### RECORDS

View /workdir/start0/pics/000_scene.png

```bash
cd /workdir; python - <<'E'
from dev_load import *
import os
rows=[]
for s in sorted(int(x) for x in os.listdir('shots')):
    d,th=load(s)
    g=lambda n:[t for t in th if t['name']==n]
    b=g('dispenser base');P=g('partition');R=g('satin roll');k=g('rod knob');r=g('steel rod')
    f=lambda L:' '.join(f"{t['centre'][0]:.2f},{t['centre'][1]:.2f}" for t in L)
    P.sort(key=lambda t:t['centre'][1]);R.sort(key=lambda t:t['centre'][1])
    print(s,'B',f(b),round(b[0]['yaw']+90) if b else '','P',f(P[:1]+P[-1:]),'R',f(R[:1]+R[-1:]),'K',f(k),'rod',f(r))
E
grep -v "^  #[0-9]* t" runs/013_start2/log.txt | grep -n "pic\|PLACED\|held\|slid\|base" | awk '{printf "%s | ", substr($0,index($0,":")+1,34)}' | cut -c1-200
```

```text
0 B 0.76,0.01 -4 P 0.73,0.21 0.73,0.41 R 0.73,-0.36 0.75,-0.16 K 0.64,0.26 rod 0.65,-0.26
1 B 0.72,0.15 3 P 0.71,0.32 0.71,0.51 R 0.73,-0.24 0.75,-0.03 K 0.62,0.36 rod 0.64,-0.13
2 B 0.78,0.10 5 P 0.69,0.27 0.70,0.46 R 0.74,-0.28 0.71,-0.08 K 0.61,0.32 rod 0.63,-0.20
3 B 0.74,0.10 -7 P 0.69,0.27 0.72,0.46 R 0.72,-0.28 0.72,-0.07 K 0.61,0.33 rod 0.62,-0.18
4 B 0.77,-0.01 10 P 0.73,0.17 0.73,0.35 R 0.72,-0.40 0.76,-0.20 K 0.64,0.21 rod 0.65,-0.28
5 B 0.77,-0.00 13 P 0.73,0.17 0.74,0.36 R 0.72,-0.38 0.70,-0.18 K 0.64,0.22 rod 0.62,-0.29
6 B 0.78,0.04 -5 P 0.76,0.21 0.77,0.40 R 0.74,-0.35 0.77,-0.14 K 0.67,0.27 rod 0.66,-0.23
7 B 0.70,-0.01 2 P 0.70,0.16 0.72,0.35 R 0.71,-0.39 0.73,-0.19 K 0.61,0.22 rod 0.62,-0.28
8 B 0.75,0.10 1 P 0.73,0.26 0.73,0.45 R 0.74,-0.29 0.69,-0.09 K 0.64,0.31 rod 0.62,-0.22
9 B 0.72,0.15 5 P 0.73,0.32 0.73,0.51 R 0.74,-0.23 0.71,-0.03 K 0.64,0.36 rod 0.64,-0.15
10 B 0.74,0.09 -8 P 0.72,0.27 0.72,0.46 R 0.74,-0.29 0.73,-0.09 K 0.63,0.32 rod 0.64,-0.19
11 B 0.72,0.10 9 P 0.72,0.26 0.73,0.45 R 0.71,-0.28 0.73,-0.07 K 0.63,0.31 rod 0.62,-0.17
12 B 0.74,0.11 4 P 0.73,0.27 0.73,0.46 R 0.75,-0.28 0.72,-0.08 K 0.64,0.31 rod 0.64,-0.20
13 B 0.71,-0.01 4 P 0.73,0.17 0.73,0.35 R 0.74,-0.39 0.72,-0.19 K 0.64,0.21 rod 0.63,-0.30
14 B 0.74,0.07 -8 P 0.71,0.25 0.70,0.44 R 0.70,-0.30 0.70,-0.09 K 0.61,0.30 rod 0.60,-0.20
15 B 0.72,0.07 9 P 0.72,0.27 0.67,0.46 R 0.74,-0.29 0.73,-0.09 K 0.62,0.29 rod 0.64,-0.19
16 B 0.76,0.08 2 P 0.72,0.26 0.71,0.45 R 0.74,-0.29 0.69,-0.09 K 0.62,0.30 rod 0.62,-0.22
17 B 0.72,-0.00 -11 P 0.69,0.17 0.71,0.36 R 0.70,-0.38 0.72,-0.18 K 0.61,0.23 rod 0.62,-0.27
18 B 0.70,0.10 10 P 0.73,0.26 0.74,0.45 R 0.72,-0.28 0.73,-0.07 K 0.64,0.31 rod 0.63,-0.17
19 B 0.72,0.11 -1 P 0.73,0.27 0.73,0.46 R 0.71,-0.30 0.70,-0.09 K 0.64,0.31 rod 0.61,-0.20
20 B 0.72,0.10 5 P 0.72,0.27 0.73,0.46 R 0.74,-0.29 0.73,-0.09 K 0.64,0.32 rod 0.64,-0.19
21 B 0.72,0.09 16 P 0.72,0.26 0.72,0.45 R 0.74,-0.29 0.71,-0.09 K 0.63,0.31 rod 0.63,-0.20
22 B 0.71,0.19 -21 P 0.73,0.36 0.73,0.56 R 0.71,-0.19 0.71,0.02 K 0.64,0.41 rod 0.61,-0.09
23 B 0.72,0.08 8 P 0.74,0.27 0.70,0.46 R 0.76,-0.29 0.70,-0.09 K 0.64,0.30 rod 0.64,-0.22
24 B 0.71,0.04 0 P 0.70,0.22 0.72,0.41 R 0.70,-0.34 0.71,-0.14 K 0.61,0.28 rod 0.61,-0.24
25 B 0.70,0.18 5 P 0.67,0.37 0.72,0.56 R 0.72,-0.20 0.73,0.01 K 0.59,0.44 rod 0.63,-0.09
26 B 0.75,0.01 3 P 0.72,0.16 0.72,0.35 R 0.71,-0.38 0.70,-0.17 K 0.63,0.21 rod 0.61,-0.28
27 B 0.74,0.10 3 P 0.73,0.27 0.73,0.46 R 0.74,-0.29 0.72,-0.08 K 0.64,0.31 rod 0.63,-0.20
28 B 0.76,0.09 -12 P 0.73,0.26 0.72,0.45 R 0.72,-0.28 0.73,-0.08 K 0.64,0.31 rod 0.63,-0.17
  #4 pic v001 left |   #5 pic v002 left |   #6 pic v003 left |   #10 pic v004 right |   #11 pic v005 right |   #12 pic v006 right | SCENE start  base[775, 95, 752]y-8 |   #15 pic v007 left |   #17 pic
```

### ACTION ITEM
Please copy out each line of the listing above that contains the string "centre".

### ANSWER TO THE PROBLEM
    f=lambda L:' '.join(f"{t['centre'][0]:.2f},{t['centre'][1]:.2f}" for t in L)
    P.sort(key=lambda t:t['centre'][1]);R.sort(key=lambda t:t['centre'][1])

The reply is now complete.